Force coefficient covariance & predicted error (in api/SFI.inference)

[Error analysis] Force coefficient covariance & predicted error

\[\operatorname{Cov}(C) = G^{-1}, \qquad \mathbb{E}\!\left[\langle \delta F^\top A^{-1} \delta F \rangle\right] = \operatorname{Tr}\!\left(G\,\operatorname{Cov}(C)\right), \qquad I_F = \tfrac{1}{2}\,C^\top M, \qquad \text{NMSE}_{F,\text{pred}} = \frac{\operatorname{Tr}(G\cdot\operatorname{Cov}(C))}{C^\top M} = \frac{\operatorname{Tr}(G\cdot\operatorname{Cov}(C))}{2 I_F}\]

Assumes the sampling error dominates; measurement noise and discretization biases are not addressed.

Model selection

Information criteria for sparse model selection (in api/SFI.inference)

[Model selection] Information criteria for sparse model selection

\[\begin{split}\text{AIC}(k) &= \mathcal{I}(k) - k \\ \text{BIC}(k) &= \mathcal{I}(k) - \tfrac{1}{2}\,k\,\ln\tau \\ \text{EBIC}(k) &= \text{BIC}(k) - 2\gamma\,\ln\binom{n_0}{k} \\ \text{PASTIS}(k) &= \mathcal{I}(k) - k\,\ln(n_0 / p_0) \\ \text{SIC}(k) &= \mathcal{I}(k) - k\,\ln(\mathcal{I}_{\text{total}})\end{split}\]

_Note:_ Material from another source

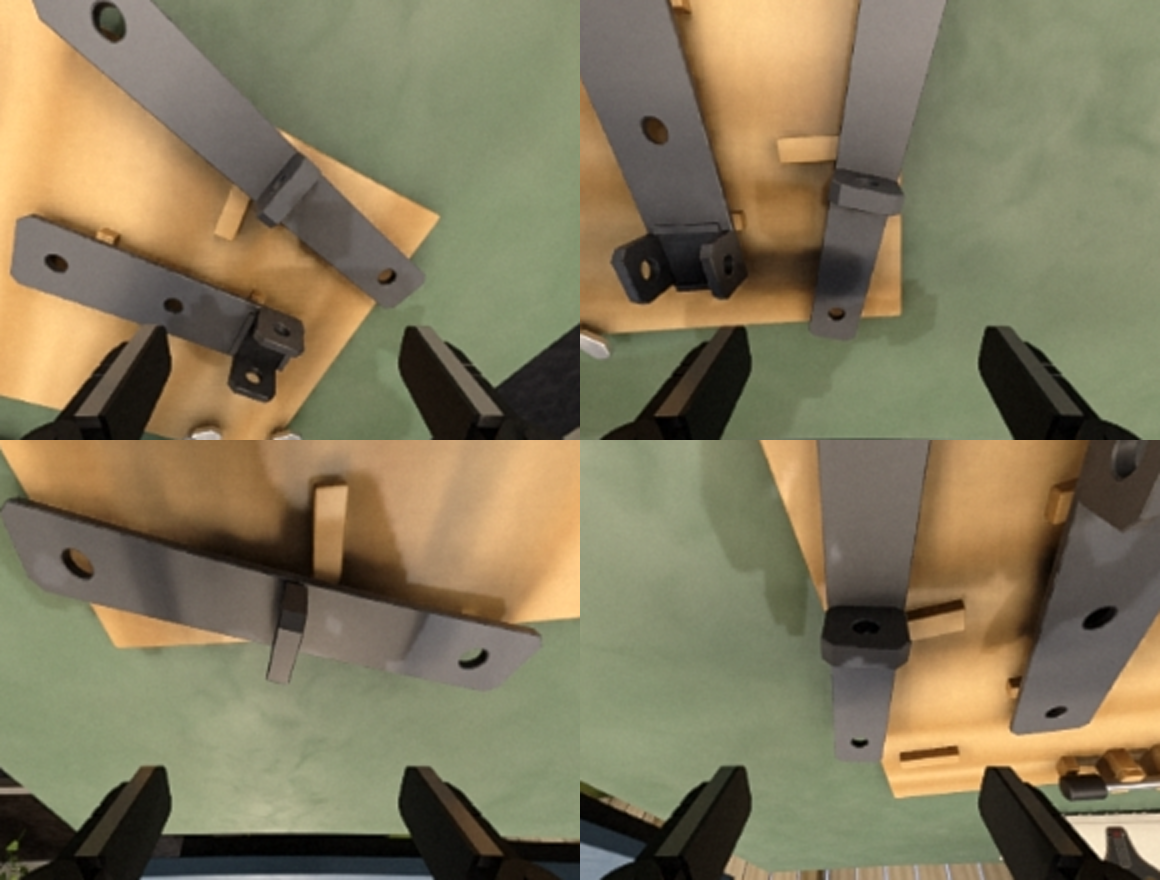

where \(\mathcal{I}(k)\) is the log-likelihood gain with k basis terms out of \(n_0\) candidates, \(\tau\) is the total trajectory time, \(p_0\) is the PASTIS significance level, and \(\gamma \in [0,1]\) controls EBIC stringency.

Basis functions

Multivariate polynomial basis (in api/SFI.bases)

[Basis functions] Multivariate polynomial basis

\[\begin{split}f_\\alpha(x) = \\prod_{k=1}^{d} x_k^{\\alpha_k}, \\qquad |\\alpha| \\le \\texttt{order}\end{split}\]

Full polynomial dictionary up to a given total degree, optionally including velocity monomials and lifted to vector or matrix rank.

Radial pair interaction basis (in api/SFI.bases.pairs)

[Basis functions] Radial pair interaction basis

\[f_\alpha(\mathbf{r}_{ij}) = \phi_\alpha(r_{ij})\;\hat{\mathbf{r}}_{ij}\]

Scalar radial kernel \(\phi_\alpha\) times the unit displacement vector. Available kernel families: exponential-polynomial, Gaussian, power-law, and compactly supported.